In the 1920s and 1930s, Queen Giovanna and Princess Eudoxie also donated generously to children’s welfare centers and kitchens for the poor. The queen funded a tuberculosis preventorium, built with a gift from her wedding.Footnote 98 The attention to social diseases, children’s health, and motherhood followed a general trend during the interwar period.Footnote 99 Such regal intervention was not a coincidence: the mid-1930s were marked by increased anxiety about demographic collapse, expansion of puericulture, and adoption of various eugenic projects, which easily dovetailed with nationalist propaganda.Footnote 100 At the same time, such associational life and social engagement reproduced not only traditional gender hierarchies but also labor divisions and class distinctions.

In sum, gift giving, patronage, and personal visitations were dynastic practices adopted from earlier centuries, which linked warfare and welfare. Their coupling legitimized royal political power but also decoupled it from unwanted associations, such as with foreign origins. To be sure, these activities were also supported by the civic establishment because the dynasty was providing it with a sense of identity and respectability.Footnote 101 This symbiosis between the royal diadem and the voluntary sector combined responsibilities of both the “curing” and the “caring” state, and in this way easily transmitted them to the philanthropic sphere. Additionally, this intricate mix of various and fluid interests was often articulated in the traditional language of Christian charity along with a rhetoric of medical modernization.
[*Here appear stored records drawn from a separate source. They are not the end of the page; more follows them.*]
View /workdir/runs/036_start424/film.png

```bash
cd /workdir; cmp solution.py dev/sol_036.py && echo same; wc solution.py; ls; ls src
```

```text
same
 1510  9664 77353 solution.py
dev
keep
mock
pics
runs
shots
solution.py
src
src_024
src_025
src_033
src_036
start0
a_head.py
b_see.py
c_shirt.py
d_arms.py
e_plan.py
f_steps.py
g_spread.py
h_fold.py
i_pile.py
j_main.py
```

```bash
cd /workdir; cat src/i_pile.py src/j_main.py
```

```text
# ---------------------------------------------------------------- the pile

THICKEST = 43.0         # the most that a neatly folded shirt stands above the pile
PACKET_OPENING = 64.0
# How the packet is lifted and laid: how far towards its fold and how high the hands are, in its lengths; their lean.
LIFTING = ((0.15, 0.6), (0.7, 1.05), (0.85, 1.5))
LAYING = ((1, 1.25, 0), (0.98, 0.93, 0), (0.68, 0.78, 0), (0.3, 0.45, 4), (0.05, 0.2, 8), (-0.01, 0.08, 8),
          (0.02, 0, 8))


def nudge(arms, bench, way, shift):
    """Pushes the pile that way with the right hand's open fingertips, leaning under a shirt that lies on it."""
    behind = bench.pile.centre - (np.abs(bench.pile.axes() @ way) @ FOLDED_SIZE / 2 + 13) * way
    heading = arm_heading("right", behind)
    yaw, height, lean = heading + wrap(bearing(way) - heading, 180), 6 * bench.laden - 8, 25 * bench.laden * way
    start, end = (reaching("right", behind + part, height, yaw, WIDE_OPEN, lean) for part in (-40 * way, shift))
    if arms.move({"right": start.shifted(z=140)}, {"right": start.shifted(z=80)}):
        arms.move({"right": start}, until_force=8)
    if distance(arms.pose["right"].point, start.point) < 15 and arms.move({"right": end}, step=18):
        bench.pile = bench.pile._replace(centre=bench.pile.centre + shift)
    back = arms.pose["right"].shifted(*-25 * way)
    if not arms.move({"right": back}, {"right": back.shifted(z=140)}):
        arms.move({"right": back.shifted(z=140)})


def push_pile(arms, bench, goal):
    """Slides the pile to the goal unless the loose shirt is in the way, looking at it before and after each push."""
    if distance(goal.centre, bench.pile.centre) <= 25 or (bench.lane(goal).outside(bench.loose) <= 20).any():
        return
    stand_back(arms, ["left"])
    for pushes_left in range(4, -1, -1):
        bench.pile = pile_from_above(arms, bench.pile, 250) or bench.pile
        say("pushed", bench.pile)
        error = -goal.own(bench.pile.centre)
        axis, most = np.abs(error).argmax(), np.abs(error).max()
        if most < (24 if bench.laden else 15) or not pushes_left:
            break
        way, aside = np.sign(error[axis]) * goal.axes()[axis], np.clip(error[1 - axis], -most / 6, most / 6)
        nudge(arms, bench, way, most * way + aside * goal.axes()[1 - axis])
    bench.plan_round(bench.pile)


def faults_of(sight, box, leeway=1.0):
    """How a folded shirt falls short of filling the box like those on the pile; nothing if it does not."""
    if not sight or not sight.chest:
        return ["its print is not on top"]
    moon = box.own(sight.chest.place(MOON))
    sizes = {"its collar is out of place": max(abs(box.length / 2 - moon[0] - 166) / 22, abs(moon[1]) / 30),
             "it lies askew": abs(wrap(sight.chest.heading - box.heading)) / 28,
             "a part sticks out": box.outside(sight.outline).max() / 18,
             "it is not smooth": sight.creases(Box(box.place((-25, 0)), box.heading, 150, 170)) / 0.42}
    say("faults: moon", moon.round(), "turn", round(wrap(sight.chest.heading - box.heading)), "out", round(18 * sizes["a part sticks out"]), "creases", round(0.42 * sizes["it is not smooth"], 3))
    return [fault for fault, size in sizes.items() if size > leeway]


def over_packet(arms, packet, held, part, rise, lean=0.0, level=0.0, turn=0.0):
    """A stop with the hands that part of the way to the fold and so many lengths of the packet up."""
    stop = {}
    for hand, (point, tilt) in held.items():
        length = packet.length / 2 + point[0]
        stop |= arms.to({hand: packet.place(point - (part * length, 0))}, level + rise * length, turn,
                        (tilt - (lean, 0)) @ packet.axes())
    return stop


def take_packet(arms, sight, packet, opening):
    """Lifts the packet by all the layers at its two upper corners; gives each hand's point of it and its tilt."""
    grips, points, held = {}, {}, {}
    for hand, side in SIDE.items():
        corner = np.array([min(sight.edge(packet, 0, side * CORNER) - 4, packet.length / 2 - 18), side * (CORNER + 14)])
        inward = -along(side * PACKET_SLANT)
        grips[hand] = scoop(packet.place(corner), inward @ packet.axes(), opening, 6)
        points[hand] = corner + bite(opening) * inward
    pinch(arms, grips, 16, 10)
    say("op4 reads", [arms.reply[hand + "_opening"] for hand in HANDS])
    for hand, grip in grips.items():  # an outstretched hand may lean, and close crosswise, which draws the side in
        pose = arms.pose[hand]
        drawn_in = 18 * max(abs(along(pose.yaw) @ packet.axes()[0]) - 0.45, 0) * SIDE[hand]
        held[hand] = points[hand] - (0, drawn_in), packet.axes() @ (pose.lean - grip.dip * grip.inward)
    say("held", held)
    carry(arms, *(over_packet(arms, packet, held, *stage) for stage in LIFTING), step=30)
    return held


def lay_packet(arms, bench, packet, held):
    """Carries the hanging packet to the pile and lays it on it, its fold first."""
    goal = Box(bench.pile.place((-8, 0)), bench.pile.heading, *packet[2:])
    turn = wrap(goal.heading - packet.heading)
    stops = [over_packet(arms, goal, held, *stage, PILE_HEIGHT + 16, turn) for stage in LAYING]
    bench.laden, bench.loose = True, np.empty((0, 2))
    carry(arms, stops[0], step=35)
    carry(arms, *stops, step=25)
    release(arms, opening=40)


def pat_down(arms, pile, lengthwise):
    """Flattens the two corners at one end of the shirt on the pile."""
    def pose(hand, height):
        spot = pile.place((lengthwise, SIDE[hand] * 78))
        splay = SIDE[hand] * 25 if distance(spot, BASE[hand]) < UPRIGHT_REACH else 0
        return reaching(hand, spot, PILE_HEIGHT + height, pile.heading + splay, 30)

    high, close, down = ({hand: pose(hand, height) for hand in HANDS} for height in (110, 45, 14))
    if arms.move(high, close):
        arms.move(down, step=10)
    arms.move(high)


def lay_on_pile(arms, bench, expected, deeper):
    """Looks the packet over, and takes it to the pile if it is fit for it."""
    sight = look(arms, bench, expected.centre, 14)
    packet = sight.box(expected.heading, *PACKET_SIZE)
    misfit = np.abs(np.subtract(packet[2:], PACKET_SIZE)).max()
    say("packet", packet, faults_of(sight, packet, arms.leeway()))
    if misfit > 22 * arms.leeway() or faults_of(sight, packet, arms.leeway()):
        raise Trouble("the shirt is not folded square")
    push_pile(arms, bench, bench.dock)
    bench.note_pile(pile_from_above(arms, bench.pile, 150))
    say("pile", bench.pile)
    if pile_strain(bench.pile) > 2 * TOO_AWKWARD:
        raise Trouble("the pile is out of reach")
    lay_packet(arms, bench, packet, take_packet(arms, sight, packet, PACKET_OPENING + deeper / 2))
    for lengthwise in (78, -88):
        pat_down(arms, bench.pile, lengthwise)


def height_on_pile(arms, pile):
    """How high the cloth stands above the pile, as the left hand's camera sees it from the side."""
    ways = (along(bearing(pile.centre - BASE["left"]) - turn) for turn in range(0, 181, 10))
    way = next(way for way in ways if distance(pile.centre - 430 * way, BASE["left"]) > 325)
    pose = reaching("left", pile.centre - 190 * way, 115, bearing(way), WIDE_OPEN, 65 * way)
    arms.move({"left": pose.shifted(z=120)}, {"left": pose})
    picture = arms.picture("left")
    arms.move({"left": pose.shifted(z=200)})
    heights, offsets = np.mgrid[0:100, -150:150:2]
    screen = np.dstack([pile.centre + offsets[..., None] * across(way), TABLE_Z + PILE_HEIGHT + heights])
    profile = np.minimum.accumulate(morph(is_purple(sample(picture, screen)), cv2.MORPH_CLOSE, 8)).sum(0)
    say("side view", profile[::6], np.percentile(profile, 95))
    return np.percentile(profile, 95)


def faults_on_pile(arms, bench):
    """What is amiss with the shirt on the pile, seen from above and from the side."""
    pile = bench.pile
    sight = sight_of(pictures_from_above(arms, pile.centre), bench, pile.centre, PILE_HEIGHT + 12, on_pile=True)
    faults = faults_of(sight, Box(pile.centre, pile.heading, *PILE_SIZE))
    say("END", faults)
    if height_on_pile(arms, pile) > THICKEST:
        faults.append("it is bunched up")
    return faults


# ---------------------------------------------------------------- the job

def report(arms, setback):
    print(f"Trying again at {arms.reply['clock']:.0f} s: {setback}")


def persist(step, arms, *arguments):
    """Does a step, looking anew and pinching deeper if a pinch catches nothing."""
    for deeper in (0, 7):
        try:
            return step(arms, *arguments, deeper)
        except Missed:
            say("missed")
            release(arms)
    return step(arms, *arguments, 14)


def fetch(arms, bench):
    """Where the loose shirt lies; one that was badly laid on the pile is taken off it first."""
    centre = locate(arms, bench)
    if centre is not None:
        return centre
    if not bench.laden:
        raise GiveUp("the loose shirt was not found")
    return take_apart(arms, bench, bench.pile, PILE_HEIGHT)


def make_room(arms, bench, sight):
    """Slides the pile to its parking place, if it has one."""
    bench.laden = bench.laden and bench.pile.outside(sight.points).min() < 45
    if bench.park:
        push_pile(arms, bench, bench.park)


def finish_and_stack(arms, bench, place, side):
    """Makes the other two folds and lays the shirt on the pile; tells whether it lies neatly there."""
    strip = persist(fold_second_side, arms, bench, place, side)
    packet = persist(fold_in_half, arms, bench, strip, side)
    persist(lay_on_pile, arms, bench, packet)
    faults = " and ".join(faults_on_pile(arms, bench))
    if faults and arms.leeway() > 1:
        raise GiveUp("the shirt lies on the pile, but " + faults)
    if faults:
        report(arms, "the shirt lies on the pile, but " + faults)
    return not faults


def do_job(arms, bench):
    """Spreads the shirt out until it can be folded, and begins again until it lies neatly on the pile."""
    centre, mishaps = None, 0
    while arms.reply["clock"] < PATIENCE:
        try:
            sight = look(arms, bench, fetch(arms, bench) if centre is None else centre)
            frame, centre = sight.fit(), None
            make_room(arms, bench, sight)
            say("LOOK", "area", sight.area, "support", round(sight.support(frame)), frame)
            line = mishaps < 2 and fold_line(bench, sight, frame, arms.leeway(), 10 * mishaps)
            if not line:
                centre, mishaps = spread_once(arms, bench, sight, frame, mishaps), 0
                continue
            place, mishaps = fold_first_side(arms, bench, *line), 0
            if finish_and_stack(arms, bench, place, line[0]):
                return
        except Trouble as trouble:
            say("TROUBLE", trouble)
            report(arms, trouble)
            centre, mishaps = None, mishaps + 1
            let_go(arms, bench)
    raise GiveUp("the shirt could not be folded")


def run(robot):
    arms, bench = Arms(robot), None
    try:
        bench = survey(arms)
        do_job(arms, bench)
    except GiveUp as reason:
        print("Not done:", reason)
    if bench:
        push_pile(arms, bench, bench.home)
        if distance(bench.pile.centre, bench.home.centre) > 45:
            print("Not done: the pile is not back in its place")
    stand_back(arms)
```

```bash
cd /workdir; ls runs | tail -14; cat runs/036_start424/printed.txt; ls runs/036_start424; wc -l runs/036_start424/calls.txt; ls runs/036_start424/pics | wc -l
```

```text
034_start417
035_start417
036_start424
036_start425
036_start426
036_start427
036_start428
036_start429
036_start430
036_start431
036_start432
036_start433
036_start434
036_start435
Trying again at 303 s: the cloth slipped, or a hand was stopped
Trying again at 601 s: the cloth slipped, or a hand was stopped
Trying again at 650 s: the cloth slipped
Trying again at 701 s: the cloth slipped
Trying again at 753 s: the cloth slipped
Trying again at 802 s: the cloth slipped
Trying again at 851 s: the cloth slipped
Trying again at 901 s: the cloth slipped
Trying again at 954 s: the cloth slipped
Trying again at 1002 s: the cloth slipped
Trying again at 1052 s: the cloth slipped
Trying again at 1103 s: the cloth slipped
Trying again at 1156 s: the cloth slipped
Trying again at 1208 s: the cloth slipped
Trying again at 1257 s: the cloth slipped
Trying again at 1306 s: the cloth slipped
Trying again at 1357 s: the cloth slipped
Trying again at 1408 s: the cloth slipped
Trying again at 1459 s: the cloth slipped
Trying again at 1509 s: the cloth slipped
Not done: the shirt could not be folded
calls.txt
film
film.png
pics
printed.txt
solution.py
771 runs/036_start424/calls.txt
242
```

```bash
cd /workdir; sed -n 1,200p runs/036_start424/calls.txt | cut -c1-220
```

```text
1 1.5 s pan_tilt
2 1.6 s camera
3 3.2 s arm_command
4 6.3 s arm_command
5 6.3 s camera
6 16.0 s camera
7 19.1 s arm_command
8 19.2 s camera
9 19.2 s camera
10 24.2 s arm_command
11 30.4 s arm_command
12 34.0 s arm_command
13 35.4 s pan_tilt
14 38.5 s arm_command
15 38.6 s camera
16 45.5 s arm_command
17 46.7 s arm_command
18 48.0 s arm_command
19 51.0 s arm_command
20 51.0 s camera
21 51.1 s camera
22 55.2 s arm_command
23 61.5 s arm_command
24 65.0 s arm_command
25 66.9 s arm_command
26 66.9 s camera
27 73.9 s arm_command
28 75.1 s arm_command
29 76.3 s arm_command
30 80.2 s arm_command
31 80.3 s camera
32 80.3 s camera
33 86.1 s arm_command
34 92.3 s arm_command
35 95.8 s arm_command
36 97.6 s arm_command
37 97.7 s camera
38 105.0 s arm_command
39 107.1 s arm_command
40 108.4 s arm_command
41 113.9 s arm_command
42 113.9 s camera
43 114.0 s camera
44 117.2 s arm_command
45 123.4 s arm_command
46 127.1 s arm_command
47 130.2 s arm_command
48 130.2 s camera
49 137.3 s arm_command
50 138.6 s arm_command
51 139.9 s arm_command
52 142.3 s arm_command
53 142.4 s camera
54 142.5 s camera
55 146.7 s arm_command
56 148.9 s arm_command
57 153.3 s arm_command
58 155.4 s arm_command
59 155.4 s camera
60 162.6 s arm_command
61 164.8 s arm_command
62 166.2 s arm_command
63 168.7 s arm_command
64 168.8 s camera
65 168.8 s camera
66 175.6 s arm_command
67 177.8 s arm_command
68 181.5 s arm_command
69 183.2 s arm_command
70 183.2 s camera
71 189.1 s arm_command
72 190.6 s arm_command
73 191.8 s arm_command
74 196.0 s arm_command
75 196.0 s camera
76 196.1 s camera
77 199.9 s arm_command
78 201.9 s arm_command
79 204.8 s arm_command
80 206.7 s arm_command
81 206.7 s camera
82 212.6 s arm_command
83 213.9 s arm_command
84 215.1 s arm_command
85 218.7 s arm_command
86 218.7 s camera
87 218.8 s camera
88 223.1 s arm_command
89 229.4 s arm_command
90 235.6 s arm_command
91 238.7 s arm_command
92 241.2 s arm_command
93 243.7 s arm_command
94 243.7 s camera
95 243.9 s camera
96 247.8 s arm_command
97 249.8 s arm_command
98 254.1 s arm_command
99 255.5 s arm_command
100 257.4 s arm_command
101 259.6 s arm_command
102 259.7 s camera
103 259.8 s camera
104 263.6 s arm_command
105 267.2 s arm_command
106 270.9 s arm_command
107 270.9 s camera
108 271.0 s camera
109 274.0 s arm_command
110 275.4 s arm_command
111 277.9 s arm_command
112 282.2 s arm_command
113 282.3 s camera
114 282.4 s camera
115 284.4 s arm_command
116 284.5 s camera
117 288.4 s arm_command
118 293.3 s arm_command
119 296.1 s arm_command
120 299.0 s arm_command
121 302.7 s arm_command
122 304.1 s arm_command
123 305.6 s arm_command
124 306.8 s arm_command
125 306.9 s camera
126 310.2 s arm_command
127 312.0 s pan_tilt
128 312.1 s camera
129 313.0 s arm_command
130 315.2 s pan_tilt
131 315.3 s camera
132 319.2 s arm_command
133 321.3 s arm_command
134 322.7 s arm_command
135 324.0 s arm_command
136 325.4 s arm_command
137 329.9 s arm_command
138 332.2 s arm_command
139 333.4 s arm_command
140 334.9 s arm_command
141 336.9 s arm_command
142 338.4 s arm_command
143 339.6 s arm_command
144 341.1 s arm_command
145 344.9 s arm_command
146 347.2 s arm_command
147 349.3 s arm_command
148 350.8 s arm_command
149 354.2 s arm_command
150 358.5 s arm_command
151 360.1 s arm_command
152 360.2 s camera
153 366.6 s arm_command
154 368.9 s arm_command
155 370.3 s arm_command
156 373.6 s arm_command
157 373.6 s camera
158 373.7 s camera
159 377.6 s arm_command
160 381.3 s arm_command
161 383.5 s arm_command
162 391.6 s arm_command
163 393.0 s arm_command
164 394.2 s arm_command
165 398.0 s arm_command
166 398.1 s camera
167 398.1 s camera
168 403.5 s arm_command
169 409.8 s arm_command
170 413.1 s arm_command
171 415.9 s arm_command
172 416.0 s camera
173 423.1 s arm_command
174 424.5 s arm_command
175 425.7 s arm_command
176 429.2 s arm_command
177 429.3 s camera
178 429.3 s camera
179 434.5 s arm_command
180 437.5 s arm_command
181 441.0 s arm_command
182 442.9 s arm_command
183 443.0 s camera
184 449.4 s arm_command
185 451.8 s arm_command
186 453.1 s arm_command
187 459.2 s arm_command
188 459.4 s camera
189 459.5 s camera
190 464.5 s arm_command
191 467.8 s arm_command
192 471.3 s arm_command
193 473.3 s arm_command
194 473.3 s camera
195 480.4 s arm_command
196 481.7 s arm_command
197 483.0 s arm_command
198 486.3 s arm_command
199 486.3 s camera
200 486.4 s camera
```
Yet, the emphasis on women’s nurturing and caregiving potentials sidelined the issues of women’s political rights and asserted neo-traditionalism, which was a right-wing project.Footnote 102 Although women’s associations were vital in linking traditional gender roles and royal patriotism through nursing, and as such facilitated the militarization of health provision and society at large, it was the national Red Cross societies that institutionally reiterated this osmosis.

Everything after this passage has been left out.